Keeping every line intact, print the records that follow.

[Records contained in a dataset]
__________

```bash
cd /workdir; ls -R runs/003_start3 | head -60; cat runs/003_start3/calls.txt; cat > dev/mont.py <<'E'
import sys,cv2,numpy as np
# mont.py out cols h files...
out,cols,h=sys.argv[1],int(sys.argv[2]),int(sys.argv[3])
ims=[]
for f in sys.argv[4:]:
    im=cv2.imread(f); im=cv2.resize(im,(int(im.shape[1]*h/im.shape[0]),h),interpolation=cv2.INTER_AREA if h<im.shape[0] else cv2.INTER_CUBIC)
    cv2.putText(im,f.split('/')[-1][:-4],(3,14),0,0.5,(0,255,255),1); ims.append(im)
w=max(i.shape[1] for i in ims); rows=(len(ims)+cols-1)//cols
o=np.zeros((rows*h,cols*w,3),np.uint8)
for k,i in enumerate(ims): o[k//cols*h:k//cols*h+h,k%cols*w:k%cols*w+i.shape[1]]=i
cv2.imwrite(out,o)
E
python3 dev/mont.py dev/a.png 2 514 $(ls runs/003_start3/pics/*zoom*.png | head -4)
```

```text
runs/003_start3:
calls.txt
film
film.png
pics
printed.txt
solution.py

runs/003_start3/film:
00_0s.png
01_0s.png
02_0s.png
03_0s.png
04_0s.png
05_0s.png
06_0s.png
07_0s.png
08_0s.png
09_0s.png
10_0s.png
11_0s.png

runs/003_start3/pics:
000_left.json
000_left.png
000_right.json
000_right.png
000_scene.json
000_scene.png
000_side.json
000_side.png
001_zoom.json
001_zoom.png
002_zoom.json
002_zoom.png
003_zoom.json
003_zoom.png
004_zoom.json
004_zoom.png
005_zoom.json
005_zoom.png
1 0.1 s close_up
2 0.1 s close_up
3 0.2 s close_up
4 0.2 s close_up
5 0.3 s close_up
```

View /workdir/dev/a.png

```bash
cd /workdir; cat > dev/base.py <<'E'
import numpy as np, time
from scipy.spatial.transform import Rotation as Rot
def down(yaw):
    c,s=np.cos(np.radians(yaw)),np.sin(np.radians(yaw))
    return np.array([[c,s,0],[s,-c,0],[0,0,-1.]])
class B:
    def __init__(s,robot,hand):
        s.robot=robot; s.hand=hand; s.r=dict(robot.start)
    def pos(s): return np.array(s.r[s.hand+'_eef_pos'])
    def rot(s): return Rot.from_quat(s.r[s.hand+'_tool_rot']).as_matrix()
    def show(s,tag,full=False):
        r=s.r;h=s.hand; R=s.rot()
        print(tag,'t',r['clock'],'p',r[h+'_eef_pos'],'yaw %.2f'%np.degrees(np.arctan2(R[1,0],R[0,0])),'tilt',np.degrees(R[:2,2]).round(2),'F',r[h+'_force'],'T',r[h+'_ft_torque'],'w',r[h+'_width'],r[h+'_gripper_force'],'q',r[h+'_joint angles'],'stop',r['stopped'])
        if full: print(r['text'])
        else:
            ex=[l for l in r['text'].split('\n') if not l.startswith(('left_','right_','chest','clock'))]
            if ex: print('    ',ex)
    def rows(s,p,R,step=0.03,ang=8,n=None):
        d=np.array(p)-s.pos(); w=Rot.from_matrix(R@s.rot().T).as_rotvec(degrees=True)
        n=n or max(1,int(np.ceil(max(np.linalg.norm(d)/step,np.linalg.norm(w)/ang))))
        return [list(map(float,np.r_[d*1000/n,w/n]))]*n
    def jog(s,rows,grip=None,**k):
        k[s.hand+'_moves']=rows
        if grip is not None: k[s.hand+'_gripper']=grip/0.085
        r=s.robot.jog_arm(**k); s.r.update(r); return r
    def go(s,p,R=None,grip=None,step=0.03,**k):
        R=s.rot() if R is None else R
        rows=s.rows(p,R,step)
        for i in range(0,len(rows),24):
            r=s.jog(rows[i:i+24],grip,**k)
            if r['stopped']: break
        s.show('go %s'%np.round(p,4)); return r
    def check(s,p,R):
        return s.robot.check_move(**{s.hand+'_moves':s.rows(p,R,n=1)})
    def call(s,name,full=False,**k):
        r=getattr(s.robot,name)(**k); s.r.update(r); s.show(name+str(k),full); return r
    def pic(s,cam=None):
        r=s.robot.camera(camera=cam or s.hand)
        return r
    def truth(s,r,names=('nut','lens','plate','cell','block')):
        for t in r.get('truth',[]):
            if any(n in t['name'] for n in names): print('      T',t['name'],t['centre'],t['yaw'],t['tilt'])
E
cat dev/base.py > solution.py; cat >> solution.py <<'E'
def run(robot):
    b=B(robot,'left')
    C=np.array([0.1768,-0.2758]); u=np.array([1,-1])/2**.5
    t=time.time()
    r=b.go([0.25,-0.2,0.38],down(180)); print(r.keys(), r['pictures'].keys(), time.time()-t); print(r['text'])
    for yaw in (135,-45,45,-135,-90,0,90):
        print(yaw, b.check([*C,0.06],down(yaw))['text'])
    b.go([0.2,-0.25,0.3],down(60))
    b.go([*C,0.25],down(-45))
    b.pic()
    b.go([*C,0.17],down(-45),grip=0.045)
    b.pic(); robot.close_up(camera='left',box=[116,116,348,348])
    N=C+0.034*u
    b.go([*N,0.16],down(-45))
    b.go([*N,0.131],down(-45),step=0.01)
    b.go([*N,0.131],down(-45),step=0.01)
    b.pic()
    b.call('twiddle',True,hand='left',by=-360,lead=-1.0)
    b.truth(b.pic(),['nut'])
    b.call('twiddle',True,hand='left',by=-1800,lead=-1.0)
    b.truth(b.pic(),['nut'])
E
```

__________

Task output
```bash
cd /workdir; ls -R runs/003_start3 | head -60; cat runs/003_start3/calls.txt; cat > dev/mont.py <<'E'
import sys,cv2,numpy as np
# mont.py out cols h files...
out,cols,h=sys.argv[1],int(sys.argv[2]),int(sys.argv[3])
ims=[]
for f in sys.argv[4:]:
    im=cv2.imread(f); im=cv2.resize(im,(int(im.shape[1]*h/im.shape[0]),h),interpolation=cv2.INTER_AREA if h<im.shape[0] else cv2.INTER_CUBIC)
    cv2.putText(im,f.split('/')[-1][:-4],(3,14),0,0.5,(0,255,255),1); ims.append(im)
w=max(i.shape[1] for i in ims); rows=(len(ims)+cols-1)//cols
o=np.zeros((rows*h,cols*w,3),np.uint8)
for k,i in enumerate(ims): o[k//cols*h:k//cols*h+h,k%cols*w:k%cols*w+i.shape[1]]=i
cv2.imwrite(out,o)
E
python3 dev/mont.py dev/a.png 2 514 $(ls runs/003_start3/pics/*zoom*.png | head -4)
```

```text
runs/003_start3:
calls.txt
film
film.png
pics
printed.txt
solution.py

runs/003_start3/film:
00_0s.png
01_0s.png
02_0s.png
03_0s.png
04_0s.png
05_0s.png
06_0s.png
07_0s.png
08_0s.png
09_0s.png
10_0s.png
11_0s.png

runs/003_start3/pics:
000_left.json
000_left.png
000_right.json
000_right.png
000_scene.json
000_scene.png
000_side.json
000_side.png
001_zoom.json
001_zoom.png
002_zoom.json
002_zoom.png
003_zoom.json
003_zoom.png
004_zoom.json
004_zoom.png
005_zoom.json
005_zoom.png
1 0.1 s close_up
2 0.1 s close_up
3 0.2 s close_up
4 0.2 s close_up
5 0.3 s close_up
```

View /workdir/dev/a.png

```bash
cd /workdir; cat > dev/base.py <<'E'
import numpy as np, time
from scipy.spatial.transform import Rotation as Rot
def down(yaw):
    c,s=np.cos(np.radians(yaw)),np.sin(np.radians(yaw))
    return np.array([[c,s,0],[s,-c,0],[0,0,-1.]])
class B:
    def __init__(s,robot,hand):
        s.robot=robot; s.hand=hand; s.r=dict(robot.start)
    def pos(s): return np.array(s.r[s.hand+'_eef_pos'])
    def rot(s): return Rot.from_quat(s.r[s.hand+'_tool_rot']).as_matrix()
    def show(s,tag,full=False):
        r=s.r;h=s.hand; R=s.rot()
        print(tag,'t',r['clock'],'p',r[h+'_eef_pos'],'yaw %.2f'%np.degrees(np.arctan2(R[1,0],R[0,0])),'tilt',np.degrees(R[:2,2]).round(2),'F',r[h+'_force'],'T',r[h+'_ft_torque'],'w',r[h+'_width'],r[h+'_gripper_force'],'q',r[h+'_joint angles'],'stop',r['stopped'])
        if full: print(r['text'])
        else:
            ex=[l for l in r['text'].split('\n') if not l.startswith(('left_','right_','chest','clock'))]
            if ex: print('    ',ex)
    def rows(s,p,R,step=0.03,ang=8,n=None):
        d=np.array(p)-s.pos(); w=Rot.from_matrix(R@s.rot().T).as_rotvec(degrees=True)
        n=n or max(1,int(np.ceil(max(np.linalg.norm(d)/step,np.linalg.norm(w)/ang))))
        return [list(map(float,np.r_[d*1000/n,w/n]))]*n
    def jog(s,rows,grip=None,**k):
        k[s.hand+'_moves']=rows
        if grip is not None: k[s.hand+'_gripper']=grip/0.085
        r=s.robot.jog_arm(**k); s.r.update(r); return r
    def go(s,p,R=None,grip=None,step=0.03,**k):
        R=s.rot() if R is None else R
        rows=s.rows(p,R,step)
        for i in range(0,len(rows),24):
            r=s.jog(rows[i:i+24],grip,**k)
            if r['stopped']: break
        s.show('go %s'%np.round(p,4)); return r
    def check(s,p,R):
        return s.robot.check_move(**{s.hand+'_moves':s.rows(p,R,n=1)})
    def call(s,name,full=False,**k):
        r=getattr(s.robot,name)(**k); s.r.update(r); s.show(name+str(k),full); return r
    def pic(s,cam=None):
        r=s.robot.camera(camera=cam or s.hand)
        return r
    def truth(s,r,names=('nut','lens','plate','cell','block')):
        for t in r.get('truth',[]):
            if any(n in t['name'] for n in names): print('      T',t['name'],t['centre'],t['yaw'],t['tilt'])
E
cat dev/base.py > solution.py; cat >> solution.py <<'E'
def run(robot):
    b=B(robot,'left')
    C=np.array([0.1768,-0.2758]); u=np.array([1,-1])/2**.5
    t=time.time()
    r=b.go([0.25,-0.2,0.38],down(180)); print(r.keys(), r['pictures'].keys(), time.time()-t); print(r['text'])
    for yaw in (135,-45,45,-135,-90,0,90):
        print(yaw, b.check([*C,0.06],down(yaw))['text'])
    b.go([0.2,-0.25,0.3],down(60))
    b.go([*C,0.25],down(-45))
    b.pic()
    b.go([*C,0.17],down(-45),grip=0.045)
    b.pic(); robot.close_up(camera='left',box=[116,116,348,348])
    N=C+0.034*u
    b.go([*N,0.16],down(-45))
    b.go([*N,0.131],down(-45),step=0.01)
    b.go([*N,0.131],down(-45),step=0.01)
    b.pic()
    b.call('twiddle',True,hand='left',by=-360,lead=-1.0)
    b.truth(b.pic(),['nut'])
    b.call('twiddle',True,hand='left',by=-1800,lead=-1.0)
    b.truth(b.pic(),['nut'])
E
```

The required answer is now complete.